Nationally, there are well over 3,000 recording offices, but only one MERS. Non-MERS records across the nation are located generally in county recording offices with considerably varying rules about how the recording is to take place.7 Although the governmental recording fees are considerably modest compared to the monies involved in the transactions the mortgages are securing, MERS vastly cuts into these fees as its members pass mortgages among themselves as relay race batons, thus depriving government and saving the banking industry roughly $1 billion since the initiation of MERS. Probably with considerable justification, local governments have bitterly complained about this loss of income and point out that recording fees were a way of funding governmental programs having nothing to do with the recording process. It was, prior to MERS, in essence, a real property tax most heavily imposed on those most well off, but actually used as general revenue of local and State government.8
Further, the MERS system hides from borrowers the history of their mortgages. While some states have systems like New York City’s ACRIS9 system to make fully indexed land records readily available and searchable to anyone with an internet connection, MERS does not allow non-members access to any of its records.10 MERS ensures that borrowers know nothing beyond to whom they should be sending their check. Furthermore, when there are errors in MERS and the same mortgage gets assigned to more than one financial institution, the homeowner has no way of figuring out who actually has the superior right without resorting to the court system, which itself may not be able to untangle the MERS threads.

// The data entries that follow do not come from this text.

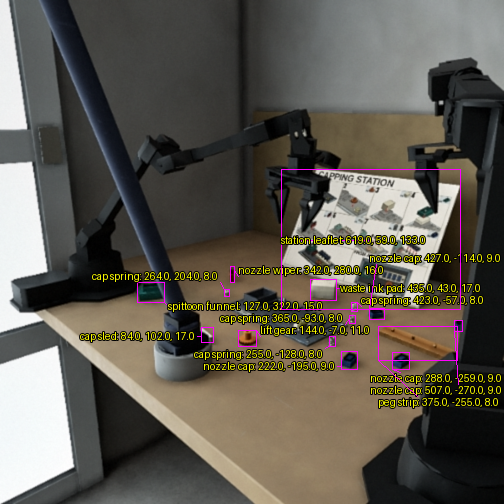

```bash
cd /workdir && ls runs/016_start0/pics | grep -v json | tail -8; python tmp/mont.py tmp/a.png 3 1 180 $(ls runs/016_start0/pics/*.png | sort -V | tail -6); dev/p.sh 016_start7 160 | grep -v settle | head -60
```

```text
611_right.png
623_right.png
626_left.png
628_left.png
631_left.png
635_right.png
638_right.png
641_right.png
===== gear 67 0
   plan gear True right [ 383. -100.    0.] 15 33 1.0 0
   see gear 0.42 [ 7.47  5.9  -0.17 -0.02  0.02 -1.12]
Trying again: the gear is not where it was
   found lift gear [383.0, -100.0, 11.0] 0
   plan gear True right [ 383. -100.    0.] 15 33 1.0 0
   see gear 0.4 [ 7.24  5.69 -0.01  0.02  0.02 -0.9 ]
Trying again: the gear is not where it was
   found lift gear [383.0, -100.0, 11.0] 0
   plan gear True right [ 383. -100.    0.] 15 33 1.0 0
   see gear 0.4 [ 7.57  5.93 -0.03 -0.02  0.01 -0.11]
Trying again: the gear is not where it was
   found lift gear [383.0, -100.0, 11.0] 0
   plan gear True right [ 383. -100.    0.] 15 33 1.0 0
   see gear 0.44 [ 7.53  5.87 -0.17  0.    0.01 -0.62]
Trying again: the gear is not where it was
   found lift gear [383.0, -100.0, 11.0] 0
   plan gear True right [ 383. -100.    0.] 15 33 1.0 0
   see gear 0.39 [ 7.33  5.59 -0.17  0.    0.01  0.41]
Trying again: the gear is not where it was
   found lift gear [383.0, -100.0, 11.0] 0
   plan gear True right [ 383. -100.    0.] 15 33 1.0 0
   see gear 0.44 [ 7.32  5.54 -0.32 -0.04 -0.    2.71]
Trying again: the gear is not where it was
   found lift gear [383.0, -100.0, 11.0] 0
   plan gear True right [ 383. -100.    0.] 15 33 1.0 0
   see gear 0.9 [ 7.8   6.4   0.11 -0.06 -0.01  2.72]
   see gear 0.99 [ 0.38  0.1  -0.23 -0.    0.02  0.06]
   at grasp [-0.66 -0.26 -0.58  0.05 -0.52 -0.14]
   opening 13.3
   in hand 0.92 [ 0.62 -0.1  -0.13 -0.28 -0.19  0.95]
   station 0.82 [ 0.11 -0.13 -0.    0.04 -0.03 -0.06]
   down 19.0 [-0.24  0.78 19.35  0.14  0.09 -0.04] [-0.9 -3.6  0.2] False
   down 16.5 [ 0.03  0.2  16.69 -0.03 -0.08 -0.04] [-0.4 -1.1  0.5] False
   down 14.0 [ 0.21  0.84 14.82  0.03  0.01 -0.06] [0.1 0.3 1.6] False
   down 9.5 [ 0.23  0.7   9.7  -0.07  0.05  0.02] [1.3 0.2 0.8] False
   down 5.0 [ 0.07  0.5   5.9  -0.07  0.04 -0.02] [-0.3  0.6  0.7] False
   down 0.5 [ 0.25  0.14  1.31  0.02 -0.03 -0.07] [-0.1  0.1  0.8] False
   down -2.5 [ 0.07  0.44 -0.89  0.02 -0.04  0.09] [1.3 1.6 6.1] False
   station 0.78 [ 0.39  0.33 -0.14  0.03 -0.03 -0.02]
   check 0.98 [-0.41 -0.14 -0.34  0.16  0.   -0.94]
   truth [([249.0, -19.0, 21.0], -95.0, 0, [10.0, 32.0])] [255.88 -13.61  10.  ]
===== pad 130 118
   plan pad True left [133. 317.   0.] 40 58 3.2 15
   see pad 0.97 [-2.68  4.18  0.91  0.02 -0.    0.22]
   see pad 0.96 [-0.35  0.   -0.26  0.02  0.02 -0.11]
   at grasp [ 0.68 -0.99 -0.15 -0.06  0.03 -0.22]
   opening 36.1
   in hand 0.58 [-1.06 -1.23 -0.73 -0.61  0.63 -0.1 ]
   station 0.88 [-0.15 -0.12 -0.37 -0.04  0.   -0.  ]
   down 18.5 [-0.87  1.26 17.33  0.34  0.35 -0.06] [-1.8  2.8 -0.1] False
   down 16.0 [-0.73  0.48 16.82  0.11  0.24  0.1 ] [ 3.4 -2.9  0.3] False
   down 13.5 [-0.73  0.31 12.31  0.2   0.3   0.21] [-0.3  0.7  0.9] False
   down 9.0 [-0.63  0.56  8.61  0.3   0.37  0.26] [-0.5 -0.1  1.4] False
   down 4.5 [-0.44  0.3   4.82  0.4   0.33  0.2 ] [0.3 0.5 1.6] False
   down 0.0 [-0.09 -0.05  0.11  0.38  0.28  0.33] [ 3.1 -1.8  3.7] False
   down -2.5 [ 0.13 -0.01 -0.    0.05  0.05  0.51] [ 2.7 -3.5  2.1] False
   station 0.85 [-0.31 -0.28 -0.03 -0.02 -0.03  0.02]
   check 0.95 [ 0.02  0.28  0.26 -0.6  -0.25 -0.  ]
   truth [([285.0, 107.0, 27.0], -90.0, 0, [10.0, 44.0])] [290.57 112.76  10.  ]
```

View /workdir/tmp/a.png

There are current calls to replace the 3,000 office system with something both national in scope and governmental in administration. While such a system remains beyond the horizon, calls in some states to have single statewide systems are becoming more urgent. But, for now, that part of the crisis remains in stasis.
Attacks on MERS
In a case of New York’s first impression, Bank of New York v. Silverberg11, ruled that since MERS never was either the owner of Mr. Silverberg’s promissory note nor ever had physical possession of it, MERS had no assignable interest in the mortgage in its favor as “nominee” and therefore its assignment to Bank of New York was void. With that assignment void, the court found Bank of New York to lack “standing” to bring a foreclosure action.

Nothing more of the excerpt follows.